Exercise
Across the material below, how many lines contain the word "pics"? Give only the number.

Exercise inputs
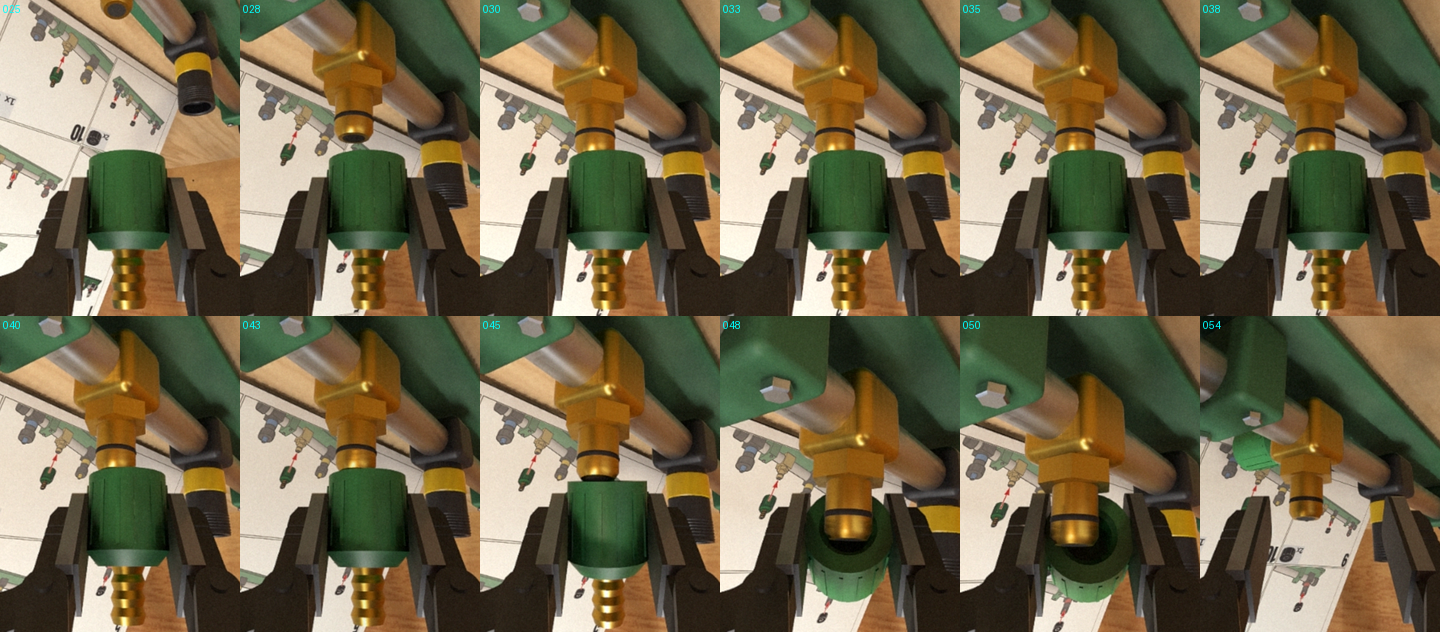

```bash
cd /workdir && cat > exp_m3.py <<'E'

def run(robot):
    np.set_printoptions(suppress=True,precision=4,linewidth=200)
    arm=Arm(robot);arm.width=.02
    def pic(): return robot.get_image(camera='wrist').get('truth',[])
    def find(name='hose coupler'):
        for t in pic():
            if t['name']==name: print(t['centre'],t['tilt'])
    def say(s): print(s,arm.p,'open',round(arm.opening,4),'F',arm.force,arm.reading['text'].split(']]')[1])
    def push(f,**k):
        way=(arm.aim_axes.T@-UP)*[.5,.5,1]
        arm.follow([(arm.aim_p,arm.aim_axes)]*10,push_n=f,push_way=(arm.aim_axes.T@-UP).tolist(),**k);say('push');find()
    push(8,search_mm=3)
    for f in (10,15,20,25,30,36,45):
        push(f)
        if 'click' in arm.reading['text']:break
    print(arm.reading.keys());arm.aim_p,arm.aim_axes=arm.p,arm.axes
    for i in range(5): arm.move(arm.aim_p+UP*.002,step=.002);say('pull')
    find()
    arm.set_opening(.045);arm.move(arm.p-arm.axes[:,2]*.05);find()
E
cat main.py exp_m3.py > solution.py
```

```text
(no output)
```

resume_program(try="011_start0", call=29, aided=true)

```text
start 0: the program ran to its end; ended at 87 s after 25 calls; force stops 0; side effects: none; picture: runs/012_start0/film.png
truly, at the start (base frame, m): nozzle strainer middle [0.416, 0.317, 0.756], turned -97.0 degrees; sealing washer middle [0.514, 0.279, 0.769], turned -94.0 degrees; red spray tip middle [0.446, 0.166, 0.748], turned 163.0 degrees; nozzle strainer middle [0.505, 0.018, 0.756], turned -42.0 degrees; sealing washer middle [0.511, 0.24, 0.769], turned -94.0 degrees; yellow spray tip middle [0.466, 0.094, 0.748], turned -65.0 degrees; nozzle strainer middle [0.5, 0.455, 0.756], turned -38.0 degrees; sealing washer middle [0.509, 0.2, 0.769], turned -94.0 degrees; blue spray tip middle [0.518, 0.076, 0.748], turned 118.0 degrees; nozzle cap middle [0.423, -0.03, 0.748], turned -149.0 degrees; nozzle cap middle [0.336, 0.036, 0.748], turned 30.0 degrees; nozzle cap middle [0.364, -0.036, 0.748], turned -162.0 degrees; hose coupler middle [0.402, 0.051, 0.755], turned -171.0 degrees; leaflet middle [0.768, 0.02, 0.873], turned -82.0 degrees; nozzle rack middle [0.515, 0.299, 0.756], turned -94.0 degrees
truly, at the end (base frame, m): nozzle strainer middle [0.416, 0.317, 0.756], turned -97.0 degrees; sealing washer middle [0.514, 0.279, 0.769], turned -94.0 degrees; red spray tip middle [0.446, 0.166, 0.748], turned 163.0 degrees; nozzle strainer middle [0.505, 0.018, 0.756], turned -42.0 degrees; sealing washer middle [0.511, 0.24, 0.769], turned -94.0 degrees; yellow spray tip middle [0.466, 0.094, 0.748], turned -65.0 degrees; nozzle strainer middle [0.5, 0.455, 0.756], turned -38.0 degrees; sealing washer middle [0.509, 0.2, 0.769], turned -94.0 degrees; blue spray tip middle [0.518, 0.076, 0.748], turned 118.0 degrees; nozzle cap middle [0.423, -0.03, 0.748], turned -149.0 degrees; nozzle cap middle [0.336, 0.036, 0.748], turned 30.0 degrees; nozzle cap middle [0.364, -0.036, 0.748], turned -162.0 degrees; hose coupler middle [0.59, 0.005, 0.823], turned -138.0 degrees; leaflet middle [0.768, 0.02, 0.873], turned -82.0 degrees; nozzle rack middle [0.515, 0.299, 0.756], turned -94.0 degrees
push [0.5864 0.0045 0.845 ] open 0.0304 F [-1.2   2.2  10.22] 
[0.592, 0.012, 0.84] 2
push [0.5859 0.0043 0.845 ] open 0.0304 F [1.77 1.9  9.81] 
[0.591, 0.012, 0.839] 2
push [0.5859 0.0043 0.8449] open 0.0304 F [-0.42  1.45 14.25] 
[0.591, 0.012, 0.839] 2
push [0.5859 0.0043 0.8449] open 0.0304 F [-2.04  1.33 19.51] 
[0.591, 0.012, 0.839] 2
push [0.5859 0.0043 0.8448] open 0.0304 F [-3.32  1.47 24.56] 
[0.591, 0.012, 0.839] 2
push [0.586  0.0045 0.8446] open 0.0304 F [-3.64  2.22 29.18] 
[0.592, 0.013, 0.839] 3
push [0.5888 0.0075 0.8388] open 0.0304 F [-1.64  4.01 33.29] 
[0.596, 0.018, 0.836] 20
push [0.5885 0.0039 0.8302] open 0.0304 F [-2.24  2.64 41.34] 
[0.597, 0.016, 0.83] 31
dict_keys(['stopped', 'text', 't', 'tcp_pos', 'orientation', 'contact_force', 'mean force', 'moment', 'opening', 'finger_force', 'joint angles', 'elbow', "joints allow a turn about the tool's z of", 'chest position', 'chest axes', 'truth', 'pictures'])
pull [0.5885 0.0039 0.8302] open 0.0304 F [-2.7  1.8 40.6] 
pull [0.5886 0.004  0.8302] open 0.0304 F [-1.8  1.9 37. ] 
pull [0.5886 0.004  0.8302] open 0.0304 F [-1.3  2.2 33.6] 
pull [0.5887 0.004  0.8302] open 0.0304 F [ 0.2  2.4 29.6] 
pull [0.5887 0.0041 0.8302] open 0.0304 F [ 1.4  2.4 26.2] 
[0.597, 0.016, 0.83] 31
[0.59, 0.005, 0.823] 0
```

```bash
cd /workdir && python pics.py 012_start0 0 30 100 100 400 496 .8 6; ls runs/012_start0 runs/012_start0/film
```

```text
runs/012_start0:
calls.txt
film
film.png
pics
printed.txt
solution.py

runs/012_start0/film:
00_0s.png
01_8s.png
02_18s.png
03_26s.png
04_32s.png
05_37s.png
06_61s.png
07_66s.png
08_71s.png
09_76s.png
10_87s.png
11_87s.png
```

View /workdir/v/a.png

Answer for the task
2